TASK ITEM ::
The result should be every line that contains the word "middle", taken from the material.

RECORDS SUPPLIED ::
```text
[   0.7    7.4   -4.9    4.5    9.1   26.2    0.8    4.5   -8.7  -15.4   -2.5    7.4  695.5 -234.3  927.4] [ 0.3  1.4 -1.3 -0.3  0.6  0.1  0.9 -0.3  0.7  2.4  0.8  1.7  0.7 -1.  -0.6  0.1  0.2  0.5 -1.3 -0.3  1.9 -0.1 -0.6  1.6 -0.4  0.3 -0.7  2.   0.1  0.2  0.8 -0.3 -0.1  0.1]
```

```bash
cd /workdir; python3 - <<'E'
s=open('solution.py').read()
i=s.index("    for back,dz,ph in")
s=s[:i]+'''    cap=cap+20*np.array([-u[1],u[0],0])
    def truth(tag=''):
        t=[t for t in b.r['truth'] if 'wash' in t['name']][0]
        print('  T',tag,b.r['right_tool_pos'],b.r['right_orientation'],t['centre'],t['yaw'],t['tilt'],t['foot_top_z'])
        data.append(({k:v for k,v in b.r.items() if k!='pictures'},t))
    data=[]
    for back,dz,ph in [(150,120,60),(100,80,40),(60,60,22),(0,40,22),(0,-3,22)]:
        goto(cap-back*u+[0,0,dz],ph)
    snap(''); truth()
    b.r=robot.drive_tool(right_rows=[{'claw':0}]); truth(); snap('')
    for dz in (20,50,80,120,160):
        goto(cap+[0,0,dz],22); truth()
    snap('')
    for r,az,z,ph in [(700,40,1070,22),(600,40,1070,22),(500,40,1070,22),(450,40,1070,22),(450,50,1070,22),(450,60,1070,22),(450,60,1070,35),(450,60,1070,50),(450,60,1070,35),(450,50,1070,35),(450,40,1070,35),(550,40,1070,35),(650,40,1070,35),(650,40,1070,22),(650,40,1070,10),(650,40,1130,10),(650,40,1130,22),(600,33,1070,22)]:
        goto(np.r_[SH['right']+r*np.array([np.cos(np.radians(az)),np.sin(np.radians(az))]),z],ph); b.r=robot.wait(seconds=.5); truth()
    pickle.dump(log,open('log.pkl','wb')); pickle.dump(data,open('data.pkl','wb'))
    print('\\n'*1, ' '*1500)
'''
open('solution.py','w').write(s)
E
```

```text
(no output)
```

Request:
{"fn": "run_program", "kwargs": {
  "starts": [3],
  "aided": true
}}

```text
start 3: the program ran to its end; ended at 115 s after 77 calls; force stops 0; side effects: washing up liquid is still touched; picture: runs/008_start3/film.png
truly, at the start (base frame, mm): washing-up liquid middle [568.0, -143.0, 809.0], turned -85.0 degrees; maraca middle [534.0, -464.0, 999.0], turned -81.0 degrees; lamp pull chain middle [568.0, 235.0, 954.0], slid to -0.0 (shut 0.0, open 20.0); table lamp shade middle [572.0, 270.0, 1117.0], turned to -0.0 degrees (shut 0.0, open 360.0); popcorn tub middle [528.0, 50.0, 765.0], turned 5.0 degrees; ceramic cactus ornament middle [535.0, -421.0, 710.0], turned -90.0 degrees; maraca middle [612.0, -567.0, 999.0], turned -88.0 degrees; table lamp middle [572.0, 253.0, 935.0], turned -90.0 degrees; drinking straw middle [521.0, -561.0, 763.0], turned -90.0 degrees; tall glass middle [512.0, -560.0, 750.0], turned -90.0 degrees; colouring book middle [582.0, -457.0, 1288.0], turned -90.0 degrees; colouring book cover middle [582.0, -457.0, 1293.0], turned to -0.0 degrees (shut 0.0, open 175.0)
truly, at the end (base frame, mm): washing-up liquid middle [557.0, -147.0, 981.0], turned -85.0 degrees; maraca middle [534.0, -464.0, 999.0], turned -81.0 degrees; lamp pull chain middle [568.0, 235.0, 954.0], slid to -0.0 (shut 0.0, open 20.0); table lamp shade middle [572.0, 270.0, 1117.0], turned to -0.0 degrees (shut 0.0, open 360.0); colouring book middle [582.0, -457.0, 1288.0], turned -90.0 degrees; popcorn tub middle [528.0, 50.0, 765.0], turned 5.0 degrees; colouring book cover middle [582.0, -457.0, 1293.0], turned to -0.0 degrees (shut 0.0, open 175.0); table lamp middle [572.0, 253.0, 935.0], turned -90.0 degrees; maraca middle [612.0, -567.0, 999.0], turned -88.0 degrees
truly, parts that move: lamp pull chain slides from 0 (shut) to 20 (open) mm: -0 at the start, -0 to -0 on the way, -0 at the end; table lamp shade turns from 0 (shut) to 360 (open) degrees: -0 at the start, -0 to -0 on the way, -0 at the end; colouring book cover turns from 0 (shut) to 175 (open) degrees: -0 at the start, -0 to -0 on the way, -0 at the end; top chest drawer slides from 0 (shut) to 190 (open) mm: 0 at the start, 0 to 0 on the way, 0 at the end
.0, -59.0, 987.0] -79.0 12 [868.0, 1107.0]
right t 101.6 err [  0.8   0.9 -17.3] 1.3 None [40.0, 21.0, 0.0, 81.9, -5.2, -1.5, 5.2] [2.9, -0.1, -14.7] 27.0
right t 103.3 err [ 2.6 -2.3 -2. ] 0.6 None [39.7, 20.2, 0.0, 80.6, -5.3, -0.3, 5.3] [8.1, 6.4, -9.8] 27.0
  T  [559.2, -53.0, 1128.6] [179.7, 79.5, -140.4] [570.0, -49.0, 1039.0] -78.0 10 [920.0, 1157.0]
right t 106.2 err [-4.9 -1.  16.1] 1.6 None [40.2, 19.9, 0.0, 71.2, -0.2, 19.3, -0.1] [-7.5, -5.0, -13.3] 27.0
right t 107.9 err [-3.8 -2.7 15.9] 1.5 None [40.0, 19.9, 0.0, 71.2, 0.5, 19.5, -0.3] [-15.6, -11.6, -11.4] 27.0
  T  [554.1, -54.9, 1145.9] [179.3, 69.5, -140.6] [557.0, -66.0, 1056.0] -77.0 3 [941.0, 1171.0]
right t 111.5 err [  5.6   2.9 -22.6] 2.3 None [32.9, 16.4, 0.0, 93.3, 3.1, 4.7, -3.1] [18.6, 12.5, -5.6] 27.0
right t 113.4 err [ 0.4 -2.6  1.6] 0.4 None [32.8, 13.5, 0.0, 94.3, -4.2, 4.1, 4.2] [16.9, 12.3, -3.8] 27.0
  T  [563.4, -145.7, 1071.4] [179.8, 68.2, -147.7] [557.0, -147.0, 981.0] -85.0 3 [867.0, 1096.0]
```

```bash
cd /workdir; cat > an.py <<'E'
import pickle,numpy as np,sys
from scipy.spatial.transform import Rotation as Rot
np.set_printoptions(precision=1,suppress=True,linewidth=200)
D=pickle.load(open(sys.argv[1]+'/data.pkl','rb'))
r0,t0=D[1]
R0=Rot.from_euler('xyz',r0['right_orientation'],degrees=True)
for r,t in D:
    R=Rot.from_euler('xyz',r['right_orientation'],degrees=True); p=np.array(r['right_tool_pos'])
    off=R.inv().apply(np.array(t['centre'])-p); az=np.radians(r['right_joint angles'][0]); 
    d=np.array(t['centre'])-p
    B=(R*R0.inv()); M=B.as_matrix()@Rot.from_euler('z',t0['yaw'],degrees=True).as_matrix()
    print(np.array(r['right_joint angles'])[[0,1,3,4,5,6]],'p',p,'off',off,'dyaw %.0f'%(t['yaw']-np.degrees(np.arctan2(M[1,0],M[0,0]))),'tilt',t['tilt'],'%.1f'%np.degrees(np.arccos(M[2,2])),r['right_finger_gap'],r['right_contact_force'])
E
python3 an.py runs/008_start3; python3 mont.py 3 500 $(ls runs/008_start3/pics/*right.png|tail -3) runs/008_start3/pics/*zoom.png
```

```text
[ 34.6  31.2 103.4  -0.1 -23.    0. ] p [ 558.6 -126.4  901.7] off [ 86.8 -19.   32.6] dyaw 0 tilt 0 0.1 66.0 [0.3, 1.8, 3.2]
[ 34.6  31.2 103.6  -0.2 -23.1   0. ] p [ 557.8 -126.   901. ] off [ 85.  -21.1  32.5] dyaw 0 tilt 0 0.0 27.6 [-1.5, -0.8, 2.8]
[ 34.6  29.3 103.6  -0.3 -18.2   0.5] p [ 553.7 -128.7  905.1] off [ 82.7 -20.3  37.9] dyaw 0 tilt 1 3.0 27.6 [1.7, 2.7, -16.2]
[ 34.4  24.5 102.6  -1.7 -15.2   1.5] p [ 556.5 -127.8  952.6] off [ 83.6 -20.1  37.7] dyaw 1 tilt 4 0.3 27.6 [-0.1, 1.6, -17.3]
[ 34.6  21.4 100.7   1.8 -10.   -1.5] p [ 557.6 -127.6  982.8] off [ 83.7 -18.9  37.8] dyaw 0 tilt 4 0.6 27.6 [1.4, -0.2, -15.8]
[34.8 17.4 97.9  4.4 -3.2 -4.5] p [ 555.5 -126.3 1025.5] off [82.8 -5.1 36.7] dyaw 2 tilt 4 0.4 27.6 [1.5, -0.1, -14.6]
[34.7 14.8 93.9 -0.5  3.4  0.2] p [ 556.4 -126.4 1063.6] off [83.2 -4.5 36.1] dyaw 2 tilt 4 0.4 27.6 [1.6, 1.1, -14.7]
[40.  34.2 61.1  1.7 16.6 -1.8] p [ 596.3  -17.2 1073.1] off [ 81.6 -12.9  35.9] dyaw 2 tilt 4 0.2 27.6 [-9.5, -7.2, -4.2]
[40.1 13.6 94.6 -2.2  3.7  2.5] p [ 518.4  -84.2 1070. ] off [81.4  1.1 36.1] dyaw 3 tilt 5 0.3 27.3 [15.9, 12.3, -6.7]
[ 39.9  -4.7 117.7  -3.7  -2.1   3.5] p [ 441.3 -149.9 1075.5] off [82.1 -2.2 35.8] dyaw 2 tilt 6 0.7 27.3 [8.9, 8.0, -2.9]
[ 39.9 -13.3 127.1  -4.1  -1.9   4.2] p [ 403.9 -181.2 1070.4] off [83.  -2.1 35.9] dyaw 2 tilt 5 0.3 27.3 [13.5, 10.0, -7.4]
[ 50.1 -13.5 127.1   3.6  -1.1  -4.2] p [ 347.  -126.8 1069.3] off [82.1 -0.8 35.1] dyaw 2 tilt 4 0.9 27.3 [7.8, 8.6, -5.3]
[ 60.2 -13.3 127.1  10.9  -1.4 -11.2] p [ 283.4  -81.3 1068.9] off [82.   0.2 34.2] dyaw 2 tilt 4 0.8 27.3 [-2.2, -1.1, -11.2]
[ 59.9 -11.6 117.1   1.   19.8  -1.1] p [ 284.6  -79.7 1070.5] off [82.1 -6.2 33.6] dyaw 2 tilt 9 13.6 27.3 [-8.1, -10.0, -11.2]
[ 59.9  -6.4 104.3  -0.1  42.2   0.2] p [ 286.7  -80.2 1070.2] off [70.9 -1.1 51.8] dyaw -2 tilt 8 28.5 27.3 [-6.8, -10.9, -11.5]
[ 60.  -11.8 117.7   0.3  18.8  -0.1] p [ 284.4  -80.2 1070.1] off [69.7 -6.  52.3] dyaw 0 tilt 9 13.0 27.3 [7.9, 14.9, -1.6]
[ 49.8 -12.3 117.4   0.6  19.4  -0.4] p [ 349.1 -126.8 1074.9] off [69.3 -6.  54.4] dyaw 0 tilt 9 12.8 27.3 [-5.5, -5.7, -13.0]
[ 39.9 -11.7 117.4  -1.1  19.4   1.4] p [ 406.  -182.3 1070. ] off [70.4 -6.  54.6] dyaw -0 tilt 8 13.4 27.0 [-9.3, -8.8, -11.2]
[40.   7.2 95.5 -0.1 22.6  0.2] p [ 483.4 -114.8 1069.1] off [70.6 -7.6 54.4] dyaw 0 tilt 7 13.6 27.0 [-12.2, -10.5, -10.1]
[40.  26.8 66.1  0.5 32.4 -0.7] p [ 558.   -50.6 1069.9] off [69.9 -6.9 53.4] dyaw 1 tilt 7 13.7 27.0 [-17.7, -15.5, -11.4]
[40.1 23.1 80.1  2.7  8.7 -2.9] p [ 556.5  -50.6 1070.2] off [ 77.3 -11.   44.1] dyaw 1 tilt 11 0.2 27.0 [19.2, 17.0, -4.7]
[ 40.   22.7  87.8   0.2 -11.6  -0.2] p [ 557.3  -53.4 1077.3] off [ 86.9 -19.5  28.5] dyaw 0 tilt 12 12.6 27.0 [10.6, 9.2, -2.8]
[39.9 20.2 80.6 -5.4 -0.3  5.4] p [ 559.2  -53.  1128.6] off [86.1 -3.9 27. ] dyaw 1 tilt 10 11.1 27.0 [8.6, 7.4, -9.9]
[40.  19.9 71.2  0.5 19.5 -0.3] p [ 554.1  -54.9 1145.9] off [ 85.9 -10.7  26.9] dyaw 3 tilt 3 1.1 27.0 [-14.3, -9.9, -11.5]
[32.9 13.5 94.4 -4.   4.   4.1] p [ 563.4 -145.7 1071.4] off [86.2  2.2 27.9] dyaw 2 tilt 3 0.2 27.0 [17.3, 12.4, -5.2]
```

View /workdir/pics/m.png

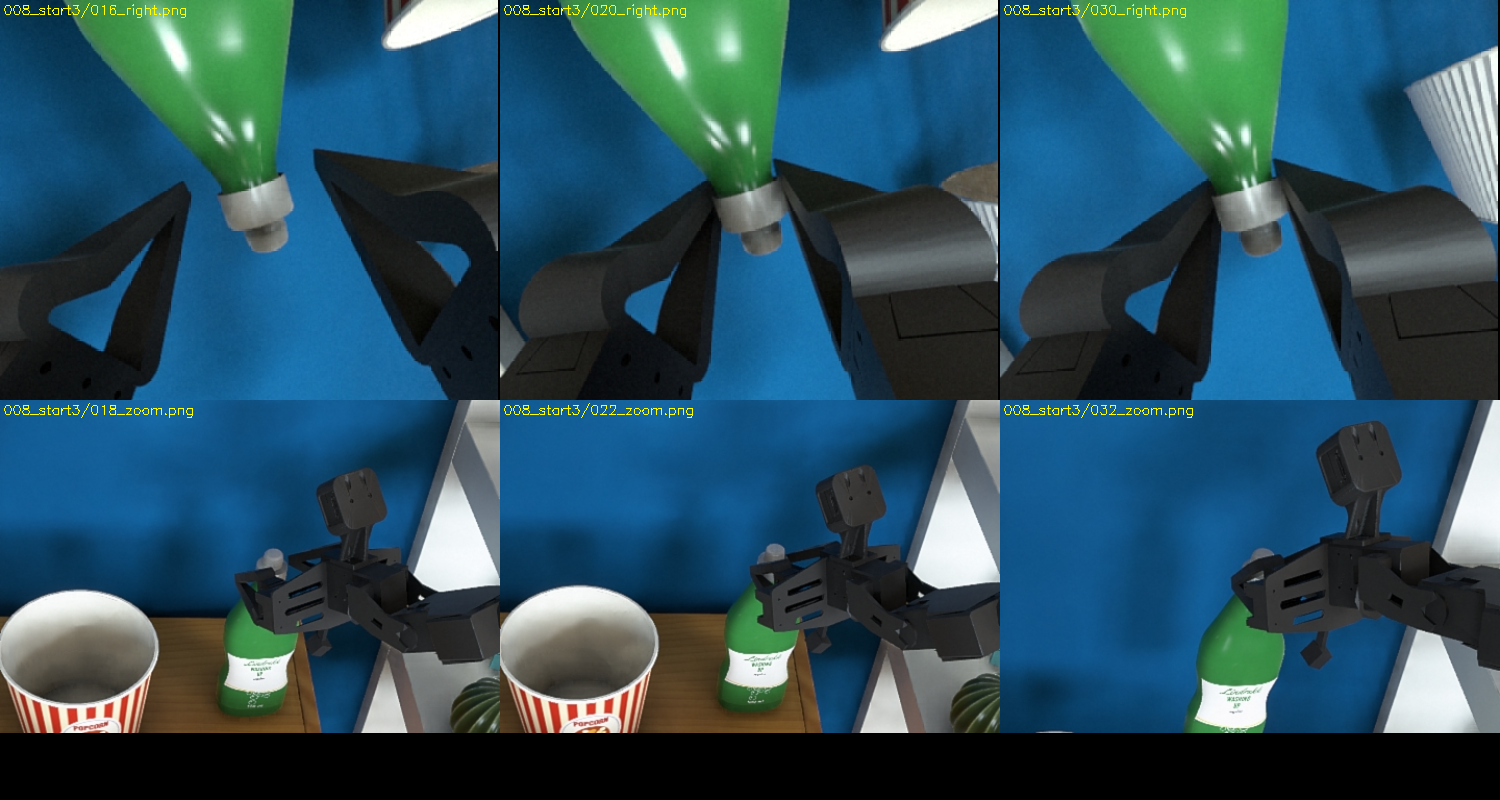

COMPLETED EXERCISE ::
truly, at the start (base frame, mm): washing-up liquid middle [568.0, -143.0, 809.0], turned -85.0 degrees; maraca middle [534.0, -464.0, 999.0], turned -81.0 degrees; lamp pull chain middle [568.0, 235.0, 954.0], slid to -0.0 (shut 0.0, open 20.0); table lamp shade middle [572.0, 270.0, 1117.0], turned to -0.0 degrees (shut 0.0, open 360.0); popcorn tub middle [528.0, 50.0, 765.0], turned 5.0 degrees; ceramic cactus ornament middle [535.0, -421.0, 710.0], turned -90.0 degrees; maraca middle [612.0, -567.0, 999.0], turned -88.0 degrees; table lamp middle [572.0, 253.0, 935.0], turned -90.0 degrees; drinking straw middle [521.0, -561.0, 763.0], turned -90.0 degrees; tall glass middle [512.0, -560.0, 750.0], turned -90.0 degrees; colouring book middle [582.0, -457.0, 1288.0], turned -90.0 degrees; colouring book cover middle [582.0, -457.0, 1293.0], turned to -0.0 degrees (shut 0.0, open 175.0)
truly, at the end (base frame, mm): washing-up liquid middle [557.0, -147.0, 981.0], turned -85.0 degrees; maraca middle [534.0, -464.0, 999.0], turned -81.0 degrees; lamp pull chain middle [568.0, 235.0, 954.0], slid to -0.0 (shut 0.0, open 20.0); table lamp shade middle [572.0, 270.0, 1117.0], turned to -0.0 degrees (shut 0.0, open 360.0); colouring book middle [582.0, -457.0, 1288.0], turned -90.0 degrees; popcorn tub middle [528.0, 50.0, 765.0], turned 5.0 degrees; colouring book cover middle [582.0, -457.0, 1293.0], turned to -0.0 degrees (shut 0.0, open 175.0); table lamp middle [572.0, 253.0, 935.0], turned -90.0 degrees; maraca middle [612.0, -567.0, 999.0], turned -88.0 degrees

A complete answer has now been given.